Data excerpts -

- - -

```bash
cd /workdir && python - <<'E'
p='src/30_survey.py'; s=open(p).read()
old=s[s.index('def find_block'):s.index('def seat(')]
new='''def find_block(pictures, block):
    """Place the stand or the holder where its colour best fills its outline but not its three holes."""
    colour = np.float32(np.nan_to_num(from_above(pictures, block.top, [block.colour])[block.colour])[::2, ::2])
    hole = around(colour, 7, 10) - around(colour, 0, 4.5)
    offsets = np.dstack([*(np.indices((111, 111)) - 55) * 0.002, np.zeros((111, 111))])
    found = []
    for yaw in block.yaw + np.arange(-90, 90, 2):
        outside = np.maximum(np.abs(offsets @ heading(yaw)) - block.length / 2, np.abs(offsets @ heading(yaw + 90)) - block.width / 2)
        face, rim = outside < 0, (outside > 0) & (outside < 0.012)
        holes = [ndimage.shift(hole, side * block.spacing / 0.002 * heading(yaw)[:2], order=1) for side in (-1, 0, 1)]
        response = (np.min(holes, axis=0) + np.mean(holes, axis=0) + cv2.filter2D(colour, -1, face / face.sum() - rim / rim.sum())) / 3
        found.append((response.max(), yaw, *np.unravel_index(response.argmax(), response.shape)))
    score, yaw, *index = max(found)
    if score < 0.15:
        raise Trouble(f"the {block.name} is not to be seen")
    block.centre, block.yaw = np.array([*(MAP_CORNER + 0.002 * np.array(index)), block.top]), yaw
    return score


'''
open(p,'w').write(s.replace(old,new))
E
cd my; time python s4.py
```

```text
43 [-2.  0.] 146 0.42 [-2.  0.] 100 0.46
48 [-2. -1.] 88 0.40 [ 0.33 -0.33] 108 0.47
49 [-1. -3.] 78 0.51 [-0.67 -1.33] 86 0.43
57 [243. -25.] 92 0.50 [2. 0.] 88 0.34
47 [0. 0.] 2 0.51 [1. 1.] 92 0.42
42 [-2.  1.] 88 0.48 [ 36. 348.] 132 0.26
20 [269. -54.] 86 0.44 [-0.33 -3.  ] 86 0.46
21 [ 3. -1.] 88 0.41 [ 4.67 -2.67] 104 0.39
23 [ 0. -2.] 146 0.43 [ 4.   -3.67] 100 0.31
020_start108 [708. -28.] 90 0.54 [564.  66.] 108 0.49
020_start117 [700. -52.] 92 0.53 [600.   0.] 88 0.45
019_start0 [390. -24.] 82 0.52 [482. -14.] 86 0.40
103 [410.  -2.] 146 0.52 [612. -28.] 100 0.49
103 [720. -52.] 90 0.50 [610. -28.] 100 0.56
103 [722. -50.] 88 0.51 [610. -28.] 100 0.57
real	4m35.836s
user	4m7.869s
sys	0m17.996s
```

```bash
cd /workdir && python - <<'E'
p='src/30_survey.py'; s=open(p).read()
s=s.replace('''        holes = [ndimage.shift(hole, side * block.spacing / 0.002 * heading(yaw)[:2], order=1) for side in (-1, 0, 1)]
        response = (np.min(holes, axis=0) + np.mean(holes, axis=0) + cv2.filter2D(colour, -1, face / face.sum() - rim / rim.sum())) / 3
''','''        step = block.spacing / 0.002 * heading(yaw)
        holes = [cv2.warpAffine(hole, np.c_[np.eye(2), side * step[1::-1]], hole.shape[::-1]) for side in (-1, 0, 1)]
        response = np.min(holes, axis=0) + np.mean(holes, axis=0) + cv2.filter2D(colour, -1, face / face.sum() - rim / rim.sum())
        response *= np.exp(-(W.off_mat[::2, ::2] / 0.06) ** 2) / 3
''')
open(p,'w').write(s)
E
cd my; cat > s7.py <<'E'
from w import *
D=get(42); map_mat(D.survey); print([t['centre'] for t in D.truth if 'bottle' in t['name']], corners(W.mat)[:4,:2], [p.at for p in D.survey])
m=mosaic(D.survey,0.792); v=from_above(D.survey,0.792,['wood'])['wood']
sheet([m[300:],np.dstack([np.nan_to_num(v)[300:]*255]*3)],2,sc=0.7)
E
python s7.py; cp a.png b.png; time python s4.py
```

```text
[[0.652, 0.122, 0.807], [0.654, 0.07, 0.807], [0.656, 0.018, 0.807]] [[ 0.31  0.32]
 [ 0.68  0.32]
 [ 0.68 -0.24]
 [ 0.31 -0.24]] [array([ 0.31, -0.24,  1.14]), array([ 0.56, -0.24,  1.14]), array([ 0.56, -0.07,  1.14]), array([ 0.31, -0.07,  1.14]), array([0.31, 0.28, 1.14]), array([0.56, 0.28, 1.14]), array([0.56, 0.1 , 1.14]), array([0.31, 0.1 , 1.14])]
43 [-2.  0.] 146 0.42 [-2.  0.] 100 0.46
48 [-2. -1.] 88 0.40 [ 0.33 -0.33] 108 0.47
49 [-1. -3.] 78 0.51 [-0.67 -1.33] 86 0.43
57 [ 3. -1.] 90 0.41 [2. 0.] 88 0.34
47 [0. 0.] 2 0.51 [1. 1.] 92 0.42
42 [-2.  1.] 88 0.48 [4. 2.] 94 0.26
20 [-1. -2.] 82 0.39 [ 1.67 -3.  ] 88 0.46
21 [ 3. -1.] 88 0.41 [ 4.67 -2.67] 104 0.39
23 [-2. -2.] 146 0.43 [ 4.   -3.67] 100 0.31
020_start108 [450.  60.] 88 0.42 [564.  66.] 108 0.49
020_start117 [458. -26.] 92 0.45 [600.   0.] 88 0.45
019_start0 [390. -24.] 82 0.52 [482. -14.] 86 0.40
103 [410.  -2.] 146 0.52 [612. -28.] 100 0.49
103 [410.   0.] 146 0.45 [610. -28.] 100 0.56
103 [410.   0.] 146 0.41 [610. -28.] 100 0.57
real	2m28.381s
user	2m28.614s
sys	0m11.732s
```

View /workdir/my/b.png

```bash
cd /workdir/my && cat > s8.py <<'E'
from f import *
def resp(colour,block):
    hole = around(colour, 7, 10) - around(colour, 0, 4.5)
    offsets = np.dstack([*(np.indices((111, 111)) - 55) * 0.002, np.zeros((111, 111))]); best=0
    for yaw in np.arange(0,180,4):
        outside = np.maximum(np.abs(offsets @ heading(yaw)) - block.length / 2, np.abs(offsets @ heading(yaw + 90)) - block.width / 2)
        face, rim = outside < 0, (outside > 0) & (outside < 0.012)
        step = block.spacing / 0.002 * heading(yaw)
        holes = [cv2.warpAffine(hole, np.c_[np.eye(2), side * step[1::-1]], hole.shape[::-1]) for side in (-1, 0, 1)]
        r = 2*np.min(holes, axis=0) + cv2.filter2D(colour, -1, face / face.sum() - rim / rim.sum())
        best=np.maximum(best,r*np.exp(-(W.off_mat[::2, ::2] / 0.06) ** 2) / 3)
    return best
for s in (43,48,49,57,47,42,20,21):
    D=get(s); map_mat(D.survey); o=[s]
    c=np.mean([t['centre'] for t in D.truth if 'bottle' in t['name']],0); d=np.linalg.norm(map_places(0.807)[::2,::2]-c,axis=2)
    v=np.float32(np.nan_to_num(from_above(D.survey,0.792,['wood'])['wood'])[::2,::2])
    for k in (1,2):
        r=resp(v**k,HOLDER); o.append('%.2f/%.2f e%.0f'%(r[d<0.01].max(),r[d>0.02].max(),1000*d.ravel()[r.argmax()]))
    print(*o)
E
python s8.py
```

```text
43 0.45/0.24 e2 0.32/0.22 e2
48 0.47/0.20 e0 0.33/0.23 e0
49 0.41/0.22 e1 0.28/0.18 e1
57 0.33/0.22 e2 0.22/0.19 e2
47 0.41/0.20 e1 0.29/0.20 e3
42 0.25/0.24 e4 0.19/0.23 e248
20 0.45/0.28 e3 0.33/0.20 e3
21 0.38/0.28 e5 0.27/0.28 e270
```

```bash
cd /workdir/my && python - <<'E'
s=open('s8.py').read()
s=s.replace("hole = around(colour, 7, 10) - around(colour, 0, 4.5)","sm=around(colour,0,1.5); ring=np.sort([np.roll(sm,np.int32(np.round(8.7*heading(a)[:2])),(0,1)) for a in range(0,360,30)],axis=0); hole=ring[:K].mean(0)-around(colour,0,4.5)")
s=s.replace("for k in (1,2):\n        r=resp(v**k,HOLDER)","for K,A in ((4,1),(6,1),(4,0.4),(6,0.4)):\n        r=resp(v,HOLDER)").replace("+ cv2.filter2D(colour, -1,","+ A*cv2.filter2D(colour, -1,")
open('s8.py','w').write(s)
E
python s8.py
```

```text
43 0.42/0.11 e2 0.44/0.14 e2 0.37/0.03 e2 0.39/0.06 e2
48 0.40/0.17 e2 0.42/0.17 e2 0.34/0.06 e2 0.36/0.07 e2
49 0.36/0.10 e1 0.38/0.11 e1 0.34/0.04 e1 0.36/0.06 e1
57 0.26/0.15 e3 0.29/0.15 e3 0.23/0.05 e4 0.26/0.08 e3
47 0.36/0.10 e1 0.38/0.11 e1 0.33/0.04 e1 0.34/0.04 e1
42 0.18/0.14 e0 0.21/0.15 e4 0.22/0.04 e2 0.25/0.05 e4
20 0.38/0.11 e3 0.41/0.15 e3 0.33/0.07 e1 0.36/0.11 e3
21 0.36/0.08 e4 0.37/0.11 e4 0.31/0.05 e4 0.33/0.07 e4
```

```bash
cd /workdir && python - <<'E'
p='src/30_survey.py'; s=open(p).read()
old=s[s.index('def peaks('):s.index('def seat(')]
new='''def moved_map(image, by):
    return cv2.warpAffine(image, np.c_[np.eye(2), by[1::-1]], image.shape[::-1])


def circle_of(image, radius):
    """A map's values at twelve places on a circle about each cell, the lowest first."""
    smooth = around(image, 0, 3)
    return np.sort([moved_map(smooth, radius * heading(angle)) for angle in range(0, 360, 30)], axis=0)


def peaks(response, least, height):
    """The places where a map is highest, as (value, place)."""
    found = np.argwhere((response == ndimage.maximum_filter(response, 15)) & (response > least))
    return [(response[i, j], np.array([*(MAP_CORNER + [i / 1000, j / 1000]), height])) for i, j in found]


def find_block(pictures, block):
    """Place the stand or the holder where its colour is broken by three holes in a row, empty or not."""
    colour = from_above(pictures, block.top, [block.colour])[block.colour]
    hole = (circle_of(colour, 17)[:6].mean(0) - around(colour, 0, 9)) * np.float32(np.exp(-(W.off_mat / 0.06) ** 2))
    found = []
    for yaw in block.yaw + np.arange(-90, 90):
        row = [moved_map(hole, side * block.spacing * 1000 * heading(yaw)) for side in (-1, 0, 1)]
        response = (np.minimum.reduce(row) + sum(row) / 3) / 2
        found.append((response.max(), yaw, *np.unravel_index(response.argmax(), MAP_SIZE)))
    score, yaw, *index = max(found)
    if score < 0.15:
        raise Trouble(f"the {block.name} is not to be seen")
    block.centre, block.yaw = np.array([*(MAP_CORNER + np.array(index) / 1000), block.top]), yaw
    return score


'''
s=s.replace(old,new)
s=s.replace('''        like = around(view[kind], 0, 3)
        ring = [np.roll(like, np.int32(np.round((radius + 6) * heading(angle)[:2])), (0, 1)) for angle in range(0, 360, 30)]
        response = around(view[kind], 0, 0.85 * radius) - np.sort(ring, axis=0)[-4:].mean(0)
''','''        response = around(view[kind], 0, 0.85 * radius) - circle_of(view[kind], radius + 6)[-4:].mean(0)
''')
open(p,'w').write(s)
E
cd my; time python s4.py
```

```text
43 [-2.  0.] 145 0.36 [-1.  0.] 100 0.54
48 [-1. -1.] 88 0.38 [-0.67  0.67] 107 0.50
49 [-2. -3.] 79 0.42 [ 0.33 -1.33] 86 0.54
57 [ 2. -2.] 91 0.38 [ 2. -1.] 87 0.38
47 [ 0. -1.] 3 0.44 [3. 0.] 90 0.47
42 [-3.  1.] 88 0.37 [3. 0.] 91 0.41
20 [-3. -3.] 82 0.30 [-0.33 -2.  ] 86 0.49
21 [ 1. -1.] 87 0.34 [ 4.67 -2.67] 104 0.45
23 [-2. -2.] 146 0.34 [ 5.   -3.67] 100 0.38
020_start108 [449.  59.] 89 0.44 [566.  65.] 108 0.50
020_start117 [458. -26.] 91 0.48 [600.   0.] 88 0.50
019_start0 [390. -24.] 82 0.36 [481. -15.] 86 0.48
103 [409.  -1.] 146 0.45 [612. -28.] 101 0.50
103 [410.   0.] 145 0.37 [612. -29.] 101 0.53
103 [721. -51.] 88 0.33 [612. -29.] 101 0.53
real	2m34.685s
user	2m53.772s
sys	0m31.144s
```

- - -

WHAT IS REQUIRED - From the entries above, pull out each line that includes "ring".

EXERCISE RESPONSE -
s=s.replace("hole = around(colour, 7, 10) - around(colour, 0, 4.5)","sm=around(colour,0,1.5); ring=np.sort([np.roll(sm,np.int32(np.round(8.7*heading(a)[:2])),(0,1)) for a in range(0,360,30)],axis=0); hole=ring[:K].mean(0)-around(colour,0,4.5)")
        ring = [np.roll(like, np.int32(np.round((radius + 6) * heading(angle)[:2])), (0, 1)) for angle in range(0, 360, 30)]
        response = around(view[kind], 0, 0.85 * radius) - np.sort(ring, axis=0)[-4:].mean(0)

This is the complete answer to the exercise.